Drafting resolution plans
The Financial Stability Authority draws up resolution plans for credit institutions and investment firms. The Authority is responsible for drafting such plans for smaller institutions. As regards large institutions, the responsibility for preparing resolution plans lies with the Single Resolution Board, but the planning takes place in cooperation with the Financial Stability Authority. These plans are drawn up for the institutions at group level. Resolution plans for foreign groups are drafted in resolution colleges under the leadership of the resolution authority of the institution's home state.
A resolution plan provides for a situation where a credit institution or investment firm is failing. A strategic business analysis is undertaken to identify the resolution strategy which is the most appropriate for the institution. The plan must specify the measures to be taken in a crisis situation in order to ensure continuity of the critical functions provided to third parties by the institution. The effectiveness of the resolution strategy is tested for different crisis scenarios. The resolution is to be carried out in a manner ensuring that adverse consequences for financial stability are minimised. The resolution should also protect depositors, and bank customer assets and property. The plans must not assume extraordinary public financial support or central bank emergency liquidity assistance.
The Resolution Act empowers the Financial Stability Authority to take different types of decisions in respect to institutions falling within its remit. Some of the decisions are already taken during the resolution planning phase and may thus apply to operationally viable and financially sound institutions.
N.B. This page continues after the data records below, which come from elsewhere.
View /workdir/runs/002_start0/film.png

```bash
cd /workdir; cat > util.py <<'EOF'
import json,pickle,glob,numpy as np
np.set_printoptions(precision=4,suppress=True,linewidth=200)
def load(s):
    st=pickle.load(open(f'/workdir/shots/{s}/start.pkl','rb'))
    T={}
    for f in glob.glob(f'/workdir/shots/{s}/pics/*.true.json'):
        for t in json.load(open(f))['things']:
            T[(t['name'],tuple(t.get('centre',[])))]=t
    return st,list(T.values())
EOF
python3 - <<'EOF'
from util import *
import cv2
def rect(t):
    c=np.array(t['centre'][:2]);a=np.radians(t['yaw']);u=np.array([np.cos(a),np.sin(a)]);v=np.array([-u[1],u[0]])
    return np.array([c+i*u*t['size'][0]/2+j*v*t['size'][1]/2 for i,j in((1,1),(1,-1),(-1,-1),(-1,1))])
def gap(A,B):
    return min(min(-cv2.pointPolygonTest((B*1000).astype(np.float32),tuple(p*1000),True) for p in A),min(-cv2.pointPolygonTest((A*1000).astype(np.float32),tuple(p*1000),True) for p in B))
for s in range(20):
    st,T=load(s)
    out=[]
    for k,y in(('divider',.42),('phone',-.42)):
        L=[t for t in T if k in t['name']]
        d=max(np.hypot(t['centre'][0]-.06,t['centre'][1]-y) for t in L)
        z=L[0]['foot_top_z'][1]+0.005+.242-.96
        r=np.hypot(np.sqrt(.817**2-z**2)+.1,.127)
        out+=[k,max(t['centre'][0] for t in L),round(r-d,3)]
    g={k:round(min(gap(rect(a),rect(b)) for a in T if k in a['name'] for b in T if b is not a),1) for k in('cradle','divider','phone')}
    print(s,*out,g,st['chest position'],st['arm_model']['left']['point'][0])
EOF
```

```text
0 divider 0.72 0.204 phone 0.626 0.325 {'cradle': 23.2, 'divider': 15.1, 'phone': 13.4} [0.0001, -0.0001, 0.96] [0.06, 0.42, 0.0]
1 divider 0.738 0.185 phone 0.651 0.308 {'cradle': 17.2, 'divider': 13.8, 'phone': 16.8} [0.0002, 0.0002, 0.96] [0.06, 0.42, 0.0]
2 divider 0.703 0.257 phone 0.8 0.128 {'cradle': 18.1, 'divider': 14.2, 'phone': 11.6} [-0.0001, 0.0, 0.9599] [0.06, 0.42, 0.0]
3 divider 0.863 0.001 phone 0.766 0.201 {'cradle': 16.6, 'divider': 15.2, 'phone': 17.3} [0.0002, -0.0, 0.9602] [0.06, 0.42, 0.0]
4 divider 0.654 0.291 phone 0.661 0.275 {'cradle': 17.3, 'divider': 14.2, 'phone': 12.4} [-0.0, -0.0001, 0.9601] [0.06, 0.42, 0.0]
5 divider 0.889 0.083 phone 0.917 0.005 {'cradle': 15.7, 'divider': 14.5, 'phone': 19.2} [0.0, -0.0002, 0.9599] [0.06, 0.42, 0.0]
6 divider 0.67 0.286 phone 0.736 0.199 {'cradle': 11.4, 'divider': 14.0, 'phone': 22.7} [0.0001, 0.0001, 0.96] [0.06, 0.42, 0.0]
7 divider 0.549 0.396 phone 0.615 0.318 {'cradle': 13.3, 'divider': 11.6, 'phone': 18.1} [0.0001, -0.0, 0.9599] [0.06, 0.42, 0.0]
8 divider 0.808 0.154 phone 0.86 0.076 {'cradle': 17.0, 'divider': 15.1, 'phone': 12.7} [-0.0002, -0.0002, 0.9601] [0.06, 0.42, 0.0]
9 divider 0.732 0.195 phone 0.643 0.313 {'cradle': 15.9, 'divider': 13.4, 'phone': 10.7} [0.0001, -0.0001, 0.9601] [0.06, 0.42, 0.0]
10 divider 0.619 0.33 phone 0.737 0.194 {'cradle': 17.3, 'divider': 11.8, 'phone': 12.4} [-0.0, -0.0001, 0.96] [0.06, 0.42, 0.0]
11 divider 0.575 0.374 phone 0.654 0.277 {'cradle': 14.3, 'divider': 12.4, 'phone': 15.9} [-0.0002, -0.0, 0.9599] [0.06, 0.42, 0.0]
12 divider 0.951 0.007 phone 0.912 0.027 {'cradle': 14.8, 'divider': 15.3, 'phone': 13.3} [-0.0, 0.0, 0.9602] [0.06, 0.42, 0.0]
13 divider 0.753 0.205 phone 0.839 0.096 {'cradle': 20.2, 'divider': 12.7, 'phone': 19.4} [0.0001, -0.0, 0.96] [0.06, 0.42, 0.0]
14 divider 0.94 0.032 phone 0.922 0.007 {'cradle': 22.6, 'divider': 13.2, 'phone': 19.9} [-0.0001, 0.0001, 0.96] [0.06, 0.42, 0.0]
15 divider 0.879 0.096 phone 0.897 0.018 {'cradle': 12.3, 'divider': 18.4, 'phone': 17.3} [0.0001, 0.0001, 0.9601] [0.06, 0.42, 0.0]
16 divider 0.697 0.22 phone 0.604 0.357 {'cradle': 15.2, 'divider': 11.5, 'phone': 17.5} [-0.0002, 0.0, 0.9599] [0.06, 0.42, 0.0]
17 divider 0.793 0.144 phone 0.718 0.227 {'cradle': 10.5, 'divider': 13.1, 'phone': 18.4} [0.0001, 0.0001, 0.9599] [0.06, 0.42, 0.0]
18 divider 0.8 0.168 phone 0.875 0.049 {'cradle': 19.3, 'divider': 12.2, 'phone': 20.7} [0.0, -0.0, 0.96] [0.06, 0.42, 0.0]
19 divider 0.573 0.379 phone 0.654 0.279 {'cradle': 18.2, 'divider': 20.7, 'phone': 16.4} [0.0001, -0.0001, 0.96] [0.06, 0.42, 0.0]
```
As a rule, a resolution plan is drawn up for each institution annually. For small institutions and other institutions of minor significance for the financial system, simplified plans may be prepared and updated less frequently. The Financial Stability Authority decides on applying institution-specific simplified obligations. The Financial Stability Authority must assess the impact of the institution's entering into insolvency proceedings on the operation of the financial markets, other institutions, the availability of finance and the wider economy. The Financial Stability Authority cooperates with the Financial Supervisory Authority (FIN-FSA) in order to ensure consistent application of simplified obligations in recovery and resolution plans.
The Financial Stability Authority is also required to assess the institution's resolvability at the same time as it drafts or inspects the institution's resolution plan. If the Financial Stability Authority then determines, after consulting with the FIN-FSA, that there are material impediments to the institution's resolvability, it must notify the institution thereof in writing. If the institution is unable to put forward sufficient measures for removal of such impediments, the Financial Stability Authority may require the taking of different measures by the institution. Such measures may concern, among other things, limitation of the institution's exposures, sale of assets, restriction or termination of individual operations or changes in the institution's legal structures.
The institution must at all times meet, at institution-specific and consolidated level, at least the total minimum requirement determined by the Financial Stability Authority for own funds and eligible liabilities subject to write-down and conversion powers (the MREL requirement). Any decisions on the minimum requirement for own funds and eligible liabilities are to be taken as part of the formulation of the resolution plan.
The Financial Stability Authority has no independent powers to impose administrative sanctions on institutions, but any sanctions for failure to deliver information required for drafting resolution plans will be imposed by the FIN-FSA upon proposal by the Financial Stability Authority.